We prove the claim by induction on the number. Note that any divisor of a number that satisfies the condition also satisfies the condition.

Base case for induction ( $n=1$ ): Obvious

Inductive step: The inductive hypothesis is that the result holds for all smaller numbers.
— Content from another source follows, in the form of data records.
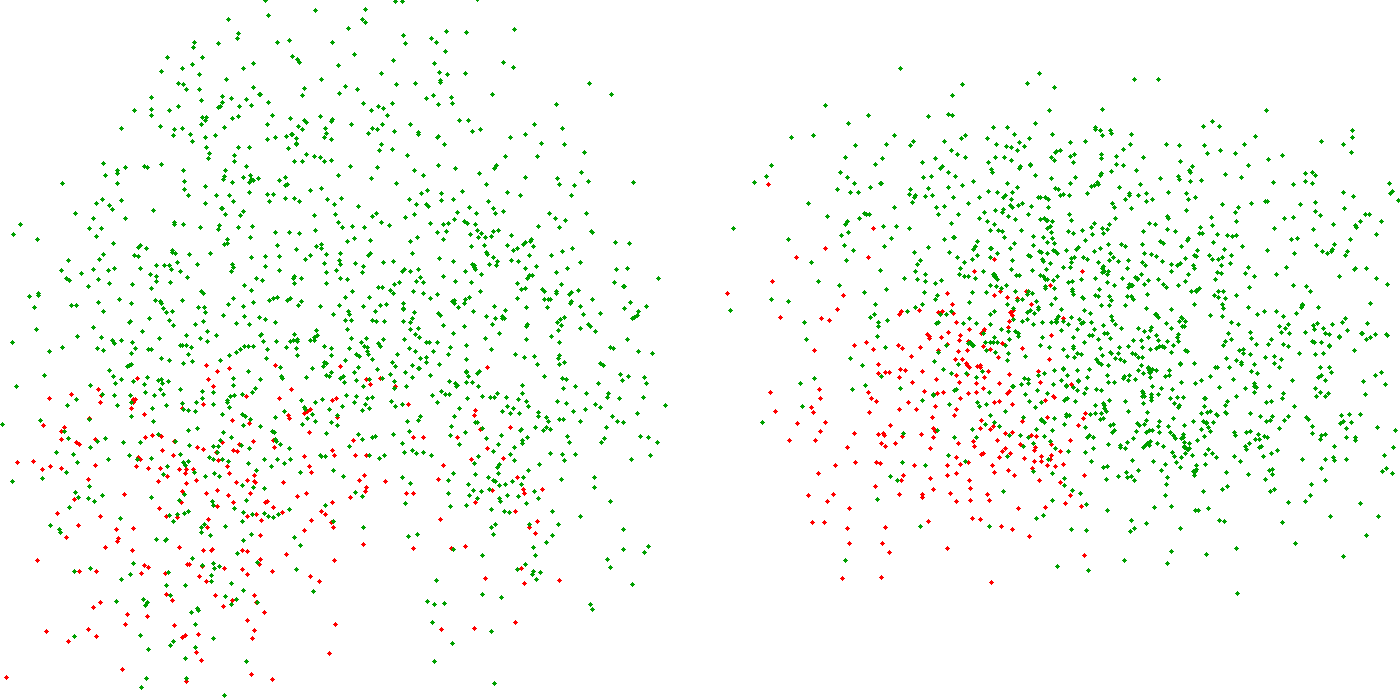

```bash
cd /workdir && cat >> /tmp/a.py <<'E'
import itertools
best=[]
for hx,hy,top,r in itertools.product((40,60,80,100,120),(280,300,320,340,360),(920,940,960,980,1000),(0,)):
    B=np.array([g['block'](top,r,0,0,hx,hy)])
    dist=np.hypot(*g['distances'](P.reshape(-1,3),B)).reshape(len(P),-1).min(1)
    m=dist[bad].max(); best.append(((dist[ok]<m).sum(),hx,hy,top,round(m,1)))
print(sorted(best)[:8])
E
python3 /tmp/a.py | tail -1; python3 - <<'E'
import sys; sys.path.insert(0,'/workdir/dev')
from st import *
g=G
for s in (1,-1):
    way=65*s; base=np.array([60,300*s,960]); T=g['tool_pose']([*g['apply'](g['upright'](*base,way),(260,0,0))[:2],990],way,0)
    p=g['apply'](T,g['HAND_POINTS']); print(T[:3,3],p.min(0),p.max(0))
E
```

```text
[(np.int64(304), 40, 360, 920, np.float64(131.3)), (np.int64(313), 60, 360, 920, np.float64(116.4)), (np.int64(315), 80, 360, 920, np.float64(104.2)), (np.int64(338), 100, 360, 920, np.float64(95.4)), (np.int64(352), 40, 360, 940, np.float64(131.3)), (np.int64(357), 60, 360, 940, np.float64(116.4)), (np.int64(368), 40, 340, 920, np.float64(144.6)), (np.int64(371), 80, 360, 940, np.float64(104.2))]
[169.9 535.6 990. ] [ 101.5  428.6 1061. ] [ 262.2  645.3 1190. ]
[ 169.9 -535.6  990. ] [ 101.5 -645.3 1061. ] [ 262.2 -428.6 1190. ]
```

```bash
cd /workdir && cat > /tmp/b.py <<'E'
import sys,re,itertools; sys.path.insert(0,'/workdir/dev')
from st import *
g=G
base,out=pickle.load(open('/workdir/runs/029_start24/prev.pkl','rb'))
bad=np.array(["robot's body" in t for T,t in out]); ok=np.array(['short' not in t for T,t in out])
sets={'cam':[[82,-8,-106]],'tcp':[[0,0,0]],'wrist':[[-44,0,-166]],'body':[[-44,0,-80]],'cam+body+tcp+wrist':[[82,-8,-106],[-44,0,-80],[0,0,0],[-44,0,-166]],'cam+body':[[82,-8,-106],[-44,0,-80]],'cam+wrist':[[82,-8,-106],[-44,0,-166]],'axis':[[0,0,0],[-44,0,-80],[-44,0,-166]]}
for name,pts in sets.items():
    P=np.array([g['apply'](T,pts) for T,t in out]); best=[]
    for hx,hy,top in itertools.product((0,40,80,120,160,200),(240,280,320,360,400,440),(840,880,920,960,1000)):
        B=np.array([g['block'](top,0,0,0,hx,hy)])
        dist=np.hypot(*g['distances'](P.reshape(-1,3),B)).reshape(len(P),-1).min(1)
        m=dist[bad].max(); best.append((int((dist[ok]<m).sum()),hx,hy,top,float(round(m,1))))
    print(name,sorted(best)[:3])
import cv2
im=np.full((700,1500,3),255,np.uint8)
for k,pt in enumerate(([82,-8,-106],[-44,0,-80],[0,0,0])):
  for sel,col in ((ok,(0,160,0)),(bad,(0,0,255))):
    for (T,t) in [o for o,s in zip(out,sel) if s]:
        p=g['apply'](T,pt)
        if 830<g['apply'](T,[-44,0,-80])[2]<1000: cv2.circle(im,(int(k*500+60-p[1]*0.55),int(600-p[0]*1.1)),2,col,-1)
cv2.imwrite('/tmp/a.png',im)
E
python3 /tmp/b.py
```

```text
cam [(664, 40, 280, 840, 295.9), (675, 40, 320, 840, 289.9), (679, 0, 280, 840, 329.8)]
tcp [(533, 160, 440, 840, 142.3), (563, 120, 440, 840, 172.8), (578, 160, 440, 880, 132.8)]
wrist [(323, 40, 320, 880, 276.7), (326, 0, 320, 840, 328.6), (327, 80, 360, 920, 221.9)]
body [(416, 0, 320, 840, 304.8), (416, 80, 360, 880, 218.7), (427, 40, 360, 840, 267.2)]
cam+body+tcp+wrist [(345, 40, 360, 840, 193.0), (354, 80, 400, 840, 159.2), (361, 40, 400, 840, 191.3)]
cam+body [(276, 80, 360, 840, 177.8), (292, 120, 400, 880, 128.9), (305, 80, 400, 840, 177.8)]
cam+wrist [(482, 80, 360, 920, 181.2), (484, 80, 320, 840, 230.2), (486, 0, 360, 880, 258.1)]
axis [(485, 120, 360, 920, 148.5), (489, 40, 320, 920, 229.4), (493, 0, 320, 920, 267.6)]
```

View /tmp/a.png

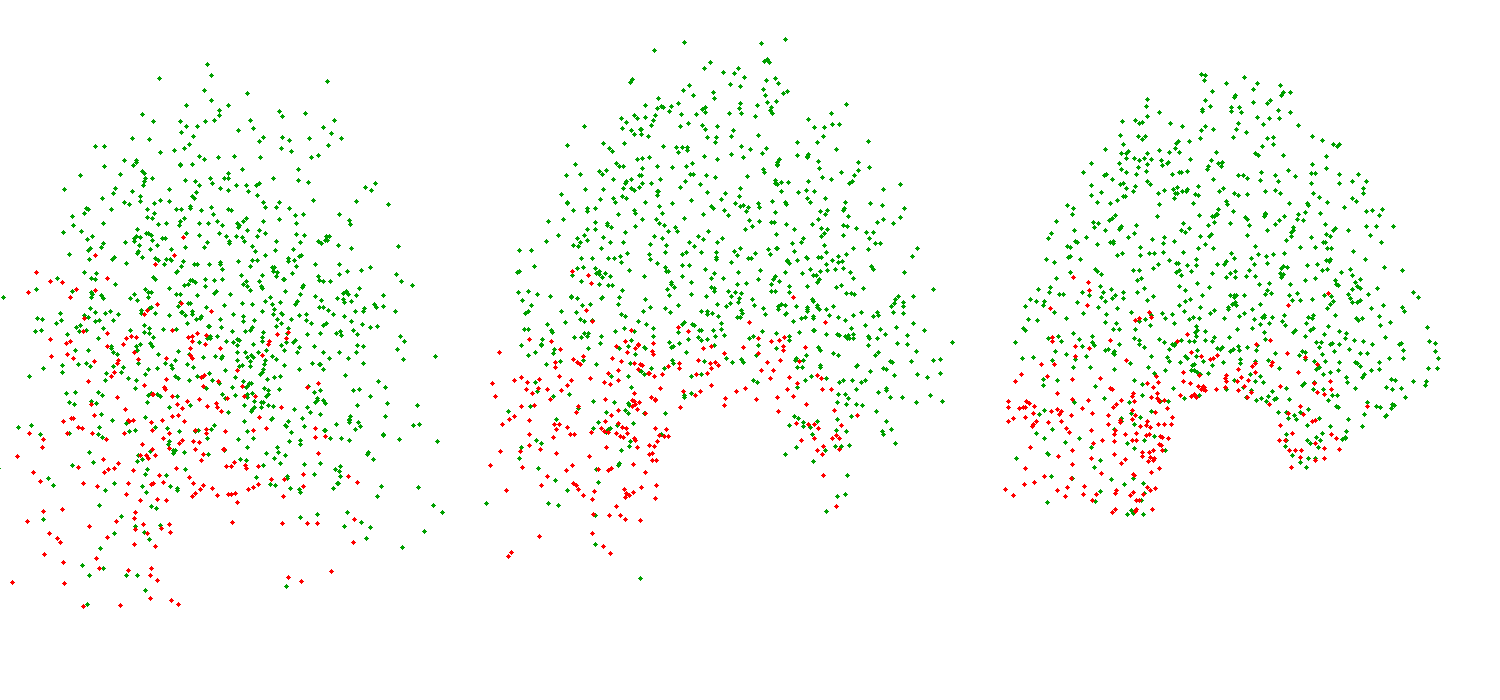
Given: A natural number $n$ has prime factorization of the form $n=p_{1}^{k_{1}}p_{2}^{k_{2}}\dots p_{r}^{k_{r}}$ with $k_{i}\leq 2$ for all $i$ AND $p_{i}$ does not divide $p_{j}^{k_{j}}-1$ for any $1\leq i,j\leq r$ . $G$ is a group of order $n$ .

To prove: $G$ is abelian

Proof:

Step no.	Assertion/construction	Facts used	Give data used	Previous steps used	Explanation
1	Every proper subgroup of $G$ is abelian	Fact (1)	inductive hypothesis arithmetic condition on $n$		Any divisor of $n$ satisfies the conditions necessary for the inductive hypothesis to apply. Applying the inductive hypothesis, we obtain that every subgroup is abelian.
2	$G$ is metabelian; specifically, either $G$ is abelian or it contains an abelian maximal normal subgroup $N$ such that the quotient group $G/N$ is cyclic of prime order $p$ for some $p$ dividing $n$	Fact (2)		Step (1)	Step-fact combination direct
3	If $G$ is non-abelian, the maximal normal subgroup $N$ has an automorphism $\sigma$ of order $p$			Step (2)	[SHOW MORE] Pick an element $x$ in $G$ and outside $N$ . Consider the automorphism $\sigma$ of $N$ induced by conjugation by this element. Since the $p^{th}$ power of this element is in the abelian subgroup $N$ , the automorphism has order dividing $p_{i}$ . However, since $G$ is non-abelian, the automorphism must be nontrivial (if it were trivial then $N$ and $x$ would centralize each other, and hence generate an abelian group, which would be all of $G$ ).
4	$G$ must be abelian		condition on no $p_{i}$ dividing $p_{j}^{k_{j}}-1$ and all $k_{i}\leq 2$	Step (3)	[SHOW MORE] Since $N$ is abelian, all its Sylow subgroups are characteristic, hence $\sigma$ preserves each of them and its restriction to each has order either 1 or $p$ . If we show that $\sigma$ restricts to the identity on each Sylow subgroup, then $\sigma$ would be the identity on all of $N$ , contradicting Step (3). We show this by making two cases on the Sylow subgroups of $N$ . $p=p_{j}$ : In this case, the corresponding Sylow subgroup of $N$ has order $p_{j}^{k_{j}-1}$ , which is either 1 or $p$ . However, a group of order 1 or $p$ does not have any automorphism of order $p$ , therefore $\sigma$ must restrict to the identity. $p\neq p_{j}$ : The fixed-point subgroup has order $p_{j}^{l}$ where $0\leq l\leq k_{j}$ . If $l<k_{j}$ , then the set that is not fixed has size $p_{j}^{l}(p_{j}^{k_{j}-l}-1)$ . All orbit sizes in this must equal $p$ , so $p$ must divide $p_{j}^{k_{j}-l}-1$ . If $l<k_{j}$ , then this means $k_{j}-l\in \{1,2\}$ . Thus, $p$ divides $p_{j}-1$ or $p_{j}^{2}-1$ . Since $p_{j}-1$ divides $p_{j}^{2}-1$ , we get that $p$ divides $p_{j}^{2}-1$ , contradicting our assumption.